711.3721/—

The Ambassador in Cuba (Crowder) to the Secretary of State

No. 968

Sir: I have the honor to report to the Department that quite recently the Minister of Foreign Affairs of Cuba approached this [Page 15] Embassy as to the advisability of negotiating a Consular Treaty between the two countries. In the conversation which ensued I invited his attention to the fact that a Treaty of this general character had been drafted by the Fourth Pan-American Conference, held at Buenos Aires in 1910;4 that subsequent thereto I had signed, with Mr. Wilbur Carr now Assistant Secretary of State, a memorandum on this general subject; and that I was unaware whether the said Treaty had been ratified by any of the twenty-one [sic] Republics participating in said conference, or as to the action taken on the memorandum above referred to.

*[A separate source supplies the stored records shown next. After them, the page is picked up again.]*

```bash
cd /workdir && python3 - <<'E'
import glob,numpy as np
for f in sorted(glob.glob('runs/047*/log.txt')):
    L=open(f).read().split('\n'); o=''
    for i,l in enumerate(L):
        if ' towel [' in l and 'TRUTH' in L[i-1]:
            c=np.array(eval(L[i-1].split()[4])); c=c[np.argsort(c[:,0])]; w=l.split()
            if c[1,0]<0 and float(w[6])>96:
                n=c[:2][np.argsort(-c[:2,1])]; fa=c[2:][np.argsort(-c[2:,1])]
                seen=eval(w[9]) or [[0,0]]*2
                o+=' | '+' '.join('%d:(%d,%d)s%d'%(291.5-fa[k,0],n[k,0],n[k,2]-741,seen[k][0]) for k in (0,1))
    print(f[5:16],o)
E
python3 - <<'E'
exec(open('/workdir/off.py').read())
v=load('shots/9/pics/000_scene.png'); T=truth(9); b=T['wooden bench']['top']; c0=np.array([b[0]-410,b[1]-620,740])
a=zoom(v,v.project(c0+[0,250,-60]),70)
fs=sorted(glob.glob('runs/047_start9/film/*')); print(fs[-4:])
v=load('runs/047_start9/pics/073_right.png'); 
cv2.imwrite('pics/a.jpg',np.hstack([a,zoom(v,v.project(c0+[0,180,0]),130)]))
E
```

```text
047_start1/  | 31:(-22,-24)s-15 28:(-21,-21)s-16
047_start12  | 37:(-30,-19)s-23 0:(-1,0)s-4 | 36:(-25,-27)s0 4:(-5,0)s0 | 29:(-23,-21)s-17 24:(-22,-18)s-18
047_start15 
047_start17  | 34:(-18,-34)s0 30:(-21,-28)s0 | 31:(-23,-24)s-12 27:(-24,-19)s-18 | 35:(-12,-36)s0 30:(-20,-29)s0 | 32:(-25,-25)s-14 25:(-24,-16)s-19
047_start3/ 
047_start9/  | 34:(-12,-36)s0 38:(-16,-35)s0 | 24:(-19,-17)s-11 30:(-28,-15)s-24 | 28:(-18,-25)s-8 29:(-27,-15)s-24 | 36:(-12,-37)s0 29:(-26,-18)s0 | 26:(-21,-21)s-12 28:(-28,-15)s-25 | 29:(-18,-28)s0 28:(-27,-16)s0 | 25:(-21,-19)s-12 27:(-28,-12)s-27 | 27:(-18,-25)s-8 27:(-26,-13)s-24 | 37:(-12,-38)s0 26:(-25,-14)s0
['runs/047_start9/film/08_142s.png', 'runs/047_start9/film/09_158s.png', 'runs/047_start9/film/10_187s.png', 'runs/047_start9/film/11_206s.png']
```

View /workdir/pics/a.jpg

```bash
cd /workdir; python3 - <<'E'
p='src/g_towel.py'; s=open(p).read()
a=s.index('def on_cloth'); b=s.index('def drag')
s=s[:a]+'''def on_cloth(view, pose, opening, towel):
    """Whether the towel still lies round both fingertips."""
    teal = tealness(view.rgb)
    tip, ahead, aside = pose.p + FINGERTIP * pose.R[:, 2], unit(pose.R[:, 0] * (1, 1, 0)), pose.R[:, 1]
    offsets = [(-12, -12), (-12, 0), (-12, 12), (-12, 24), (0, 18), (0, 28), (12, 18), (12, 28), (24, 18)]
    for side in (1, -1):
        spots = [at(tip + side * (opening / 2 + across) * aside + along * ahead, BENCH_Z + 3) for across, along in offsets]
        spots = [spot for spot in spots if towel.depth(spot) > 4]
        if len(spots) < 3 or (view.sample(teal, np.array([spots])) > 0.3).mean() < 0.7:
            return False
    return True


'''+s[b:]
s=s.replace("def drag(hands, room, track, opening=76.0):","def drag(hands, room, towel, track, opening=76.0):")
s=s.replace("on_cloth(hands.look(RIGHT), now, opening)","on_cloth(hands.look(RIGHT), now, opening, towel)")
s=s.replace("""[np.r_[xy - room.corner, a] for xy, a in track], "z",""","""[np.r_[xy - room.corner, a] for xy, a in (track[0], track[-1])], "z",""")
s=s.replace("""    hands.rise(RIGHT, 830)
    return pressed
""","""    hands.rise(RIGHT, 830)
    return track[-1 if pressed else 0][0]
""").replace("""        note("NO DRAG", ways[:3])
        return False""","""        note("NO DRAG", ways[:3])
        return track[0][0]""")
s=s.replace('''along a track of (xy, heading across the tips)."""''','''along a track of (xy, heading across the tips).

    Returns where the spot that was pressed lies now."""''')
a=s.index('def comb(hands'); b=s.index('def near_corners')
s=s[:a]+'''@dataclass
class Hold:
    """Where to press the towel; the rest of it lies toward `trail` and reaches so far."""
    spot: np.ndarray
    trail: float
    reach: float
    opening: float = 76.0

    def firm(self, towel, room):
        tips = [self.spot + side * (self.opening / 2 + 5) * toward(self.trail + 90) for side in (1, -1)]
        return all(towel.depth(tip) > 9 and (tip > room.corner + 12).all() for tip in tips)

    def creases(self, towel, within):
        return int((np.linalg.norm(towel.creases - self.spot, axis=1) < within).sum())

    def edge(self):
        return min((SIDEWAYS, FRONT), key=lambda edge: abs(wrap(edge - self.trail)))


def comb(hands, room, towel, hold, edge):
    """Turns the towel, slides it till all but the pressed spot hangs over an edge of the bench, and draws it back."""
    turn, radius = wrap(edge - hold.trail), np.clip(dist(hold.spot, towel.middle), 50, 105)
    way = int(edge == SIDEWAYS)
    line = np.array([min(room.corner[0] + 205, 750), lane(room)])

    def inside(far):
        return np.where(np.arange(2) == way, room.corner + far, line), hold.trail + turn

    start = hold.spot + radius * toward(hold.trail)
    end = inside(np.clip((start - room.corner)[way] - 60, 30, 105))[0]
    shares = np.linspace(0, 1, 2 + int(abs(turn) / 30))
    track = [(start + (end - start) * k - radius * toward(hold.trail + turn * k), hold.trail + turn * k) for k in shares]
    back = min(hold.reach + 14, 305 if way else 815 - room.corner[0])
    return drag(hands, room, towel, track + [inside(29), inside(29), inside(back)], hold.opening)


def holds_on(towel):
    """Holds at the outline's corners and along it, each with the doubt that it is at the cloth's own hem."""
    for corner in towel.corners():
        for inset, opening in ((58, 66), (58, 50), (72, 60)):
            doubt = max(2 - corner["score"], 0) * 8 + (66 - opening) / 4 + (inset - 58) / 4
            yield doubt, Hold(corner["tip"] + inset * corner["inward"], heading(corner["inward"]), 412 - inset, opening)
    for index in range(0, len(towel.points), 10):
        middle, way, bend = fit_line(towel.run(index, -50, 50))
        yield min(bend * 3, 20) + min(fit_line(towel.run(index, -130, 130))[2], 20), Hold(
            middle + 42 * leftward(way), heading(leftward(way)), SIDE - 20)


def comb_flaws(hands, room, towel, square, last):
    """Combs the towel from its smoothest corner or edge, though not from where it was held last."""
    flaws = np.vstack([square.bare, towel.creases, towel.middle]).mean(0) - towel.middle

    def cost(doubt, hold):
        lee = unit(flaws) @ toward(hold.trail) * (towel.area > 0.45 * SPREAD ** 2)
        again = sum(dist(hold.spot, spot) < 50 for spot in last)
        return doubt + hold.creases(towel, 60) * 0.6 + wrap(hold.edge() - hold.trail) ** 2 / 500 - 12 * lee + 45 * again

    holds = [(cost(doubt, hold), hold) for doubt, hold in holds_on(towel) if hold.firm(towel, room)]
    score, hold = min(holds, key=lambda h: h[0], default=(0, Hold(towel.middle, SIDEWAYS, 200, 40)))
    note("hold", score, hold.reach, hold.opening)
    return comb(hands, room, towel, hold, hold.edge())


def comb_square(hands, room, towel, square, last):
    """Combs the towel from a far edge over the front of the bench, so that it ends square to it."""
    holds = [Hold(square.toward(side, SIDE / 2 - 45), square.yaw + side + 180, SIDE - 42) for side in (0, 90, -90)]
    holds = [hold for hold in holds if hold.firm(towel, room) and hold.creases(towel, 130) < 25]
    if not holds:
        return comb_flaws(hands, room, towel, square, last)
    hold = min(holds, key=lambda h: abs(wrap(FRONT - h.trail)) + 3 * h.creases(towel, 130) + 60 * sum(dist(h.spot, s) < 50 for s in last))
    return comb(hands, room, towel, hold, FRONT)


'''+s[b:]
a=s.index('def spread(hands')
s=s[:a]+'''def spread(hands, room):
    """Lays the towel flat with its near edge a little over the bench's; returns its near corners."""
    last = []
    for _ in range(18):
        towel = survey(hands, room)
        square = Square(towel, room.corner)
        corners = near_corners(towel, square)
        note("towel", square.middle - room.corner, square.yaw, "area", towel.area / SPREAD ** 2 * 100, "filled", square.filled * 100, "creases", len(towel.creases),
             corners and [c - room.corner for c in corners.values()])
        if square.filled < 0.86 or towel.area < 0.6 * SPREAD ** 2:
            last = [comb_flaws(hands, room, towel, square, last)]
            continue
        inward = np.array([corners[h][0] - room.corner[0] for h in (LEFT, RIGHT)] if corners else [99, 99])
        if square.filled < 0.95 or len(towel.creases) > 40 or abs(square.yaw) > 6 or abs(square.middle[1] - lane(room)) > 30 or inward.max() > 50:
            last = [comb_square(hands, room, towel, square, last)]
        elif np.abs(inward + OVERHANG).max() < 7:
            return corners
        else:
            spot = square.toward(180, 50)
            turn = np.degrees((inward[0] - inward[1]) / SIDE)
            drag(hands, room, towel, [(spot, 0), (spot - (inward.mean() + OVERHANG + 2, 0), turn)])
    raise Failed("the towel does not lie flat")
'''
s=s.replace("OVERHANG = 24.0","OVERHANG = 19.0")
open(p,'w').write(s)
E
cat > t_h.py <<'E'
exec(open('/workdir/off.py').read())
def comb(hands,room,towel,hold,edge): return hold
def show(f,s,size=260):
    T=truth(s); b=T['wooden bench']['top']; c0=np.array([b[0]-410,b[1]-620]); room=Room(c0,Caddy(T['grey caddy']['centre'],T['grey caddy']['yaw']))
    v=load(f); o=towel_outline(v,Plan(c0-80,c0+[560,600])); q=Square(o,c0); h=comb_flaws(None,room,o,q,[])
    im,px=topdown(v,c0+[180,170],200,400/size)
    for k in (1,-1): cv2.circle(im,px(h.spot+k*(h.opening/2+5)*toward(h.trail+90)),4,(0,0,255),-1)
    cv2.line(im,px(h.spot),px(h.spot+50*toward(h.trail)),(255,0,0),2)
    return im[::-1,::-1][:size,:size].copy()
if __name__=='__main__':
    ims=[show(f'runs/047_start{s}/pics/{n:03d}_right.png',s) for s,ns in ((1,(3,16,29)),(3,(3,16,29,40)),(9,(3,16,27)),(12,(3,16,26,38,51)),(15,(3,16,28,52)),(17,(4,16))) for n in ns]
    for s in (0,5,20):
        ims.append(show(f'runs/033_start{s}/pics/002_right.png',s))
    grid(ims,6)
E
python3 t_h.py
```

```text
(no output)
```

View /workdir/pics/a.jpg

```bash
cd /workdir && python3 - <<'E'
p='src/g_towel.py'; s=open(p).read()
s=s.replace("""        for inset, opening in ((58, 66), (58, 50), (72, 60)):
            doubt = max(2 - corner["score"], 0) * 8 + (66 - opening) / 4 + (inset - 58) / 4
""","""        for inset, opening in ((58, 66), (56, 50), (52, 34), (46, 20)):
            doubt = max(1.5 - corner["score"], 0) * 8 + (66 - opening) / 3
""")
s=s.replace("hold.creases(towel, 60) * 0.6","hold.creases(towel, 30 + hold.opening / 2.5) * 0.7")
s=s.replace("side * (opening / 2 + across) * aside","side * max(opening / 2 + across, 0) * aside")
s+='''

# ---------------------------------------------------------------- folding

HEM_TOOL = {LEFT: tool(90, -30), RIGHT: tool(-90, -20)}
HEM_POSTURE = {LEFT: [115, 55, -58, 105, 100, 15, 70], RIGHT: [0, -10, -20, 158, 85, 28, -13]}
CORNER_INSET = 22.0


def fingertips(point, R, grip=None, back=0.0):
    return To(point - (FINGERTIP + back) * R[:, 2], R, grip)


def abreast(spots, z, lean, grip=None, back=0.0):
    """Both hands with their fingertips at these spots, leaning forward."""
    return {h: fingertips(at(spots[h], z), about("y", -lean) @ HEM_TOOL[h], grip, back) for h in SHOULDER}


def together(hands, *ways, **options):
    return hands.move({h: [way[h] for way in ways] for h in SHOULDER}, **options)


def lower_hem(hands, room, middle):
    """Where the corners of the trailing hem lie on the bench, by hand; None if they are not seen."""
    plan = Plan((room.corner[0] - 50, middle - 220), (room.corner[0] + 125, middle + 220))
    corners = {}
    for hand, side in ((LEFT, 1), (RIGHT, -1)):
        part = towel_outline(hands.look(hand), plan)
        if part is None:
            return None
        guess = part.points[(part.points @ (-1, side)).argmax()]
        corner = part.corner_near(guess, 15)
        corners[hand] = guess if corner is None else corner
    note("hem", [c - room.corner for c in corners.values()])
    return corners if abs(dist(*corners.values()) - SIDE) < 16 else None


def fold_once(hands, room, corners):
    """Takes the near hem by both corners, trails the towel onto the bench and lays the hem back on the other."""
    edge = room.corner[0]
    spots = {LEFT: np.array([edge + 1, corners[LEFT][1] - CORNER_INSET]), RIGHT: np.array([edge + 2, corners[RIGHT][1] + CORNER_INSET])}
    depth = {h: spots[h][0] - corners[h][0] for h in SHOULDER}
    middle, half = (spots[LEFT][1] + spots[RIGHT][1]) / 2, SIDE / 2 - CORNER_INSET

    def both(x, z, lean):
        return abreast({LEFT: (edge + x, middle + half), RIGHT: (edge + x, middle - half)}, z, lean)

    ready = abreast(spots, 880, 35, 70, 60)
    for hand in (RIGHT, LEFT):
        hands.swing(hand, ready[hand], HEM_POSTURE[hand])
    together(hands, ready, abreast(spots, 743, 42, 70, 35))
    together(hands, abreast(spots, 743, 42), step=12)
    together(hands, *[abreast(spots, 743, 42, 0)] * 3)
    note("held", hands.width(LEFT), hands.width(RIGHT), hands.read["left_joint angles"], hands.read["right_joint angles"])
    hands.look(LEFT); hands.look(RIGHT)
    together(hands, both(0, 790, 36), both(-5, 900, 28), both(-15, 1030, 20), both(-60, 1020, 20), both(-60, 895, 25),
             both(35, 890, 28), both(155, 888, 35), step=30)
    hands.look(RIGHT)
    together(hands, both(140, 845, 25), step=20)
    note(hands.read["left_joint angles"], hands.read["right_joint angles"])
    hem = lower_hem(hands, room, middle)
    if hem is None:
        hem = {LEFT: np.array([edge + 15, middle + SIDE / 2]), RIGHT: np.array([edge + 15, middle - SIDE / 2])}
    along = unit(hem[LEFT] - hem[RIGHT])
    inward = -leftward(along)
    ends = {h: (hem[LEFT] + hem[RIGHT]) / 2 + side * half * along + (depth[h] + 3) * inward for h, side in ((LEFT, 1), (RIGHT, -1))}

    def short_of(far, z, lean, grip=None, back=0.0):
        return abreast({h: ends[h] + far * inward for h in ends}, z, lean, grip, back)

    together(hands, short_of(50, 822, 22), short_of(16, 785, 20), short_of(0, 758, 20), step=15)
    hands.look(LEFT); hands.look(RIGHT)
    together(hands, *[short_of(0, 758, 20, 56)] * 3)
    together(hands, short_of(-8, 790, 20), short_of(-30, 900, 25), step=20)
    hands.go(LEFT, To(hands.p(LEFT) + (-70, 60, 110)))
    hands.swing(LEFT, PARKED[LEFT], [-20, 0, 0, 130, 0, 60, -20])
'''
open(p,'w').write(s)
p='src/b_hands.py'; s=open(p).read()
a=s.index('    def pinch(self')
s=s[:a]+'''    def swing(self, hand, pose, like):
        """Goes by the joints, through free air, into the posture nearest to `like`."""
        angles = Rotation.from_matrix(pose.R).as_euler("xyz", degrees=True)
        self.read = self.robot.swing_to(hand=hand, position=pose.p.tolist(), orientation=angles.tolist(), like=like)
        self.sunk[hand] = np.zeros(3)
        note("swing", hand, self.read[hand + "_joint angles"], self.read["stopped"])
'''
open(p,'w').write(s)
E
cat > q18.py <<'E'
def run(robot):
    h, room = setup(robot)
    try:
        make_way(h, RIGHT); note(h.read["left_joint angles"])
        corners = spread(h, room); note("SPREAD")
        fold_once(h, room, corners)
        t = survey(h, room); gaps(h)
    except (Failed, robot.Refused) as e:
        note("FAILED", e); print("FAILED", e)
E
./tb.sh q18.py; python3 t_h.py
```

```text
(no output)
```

I respectfully request that the Embassy be furnished English copies (not procurable here) of said Treaty and memorandum and, likewise, information as to whether the Department deems it opportune at this moment to enter upon negotiations with the Cuban Government of the character referred to. I was a member of the Fourth Pan-American Conference in 1910 and of the Committee thereof which dealt with consular administration of the several countries. I recall the wide diversity as to consular requirements respecting shipments which the study of the Committee revealed and likewise the urgent necessity which, in the minds of the Committee, existed for a Treaty which would introduce greater uniformity in this regard.

I have [etc.]

E. H. Crowder
  1. No consular treaty appears to have been drafted at the Fourth International Conference of American States; see 4th paragraph of Department’s instruction No. 442, Mar. 11, 1925, to the Cuban Ambassador, p. 17. For correspondence concerning the Fourth International Conference, see Foreign Relations, 1910, pp. 12 ff.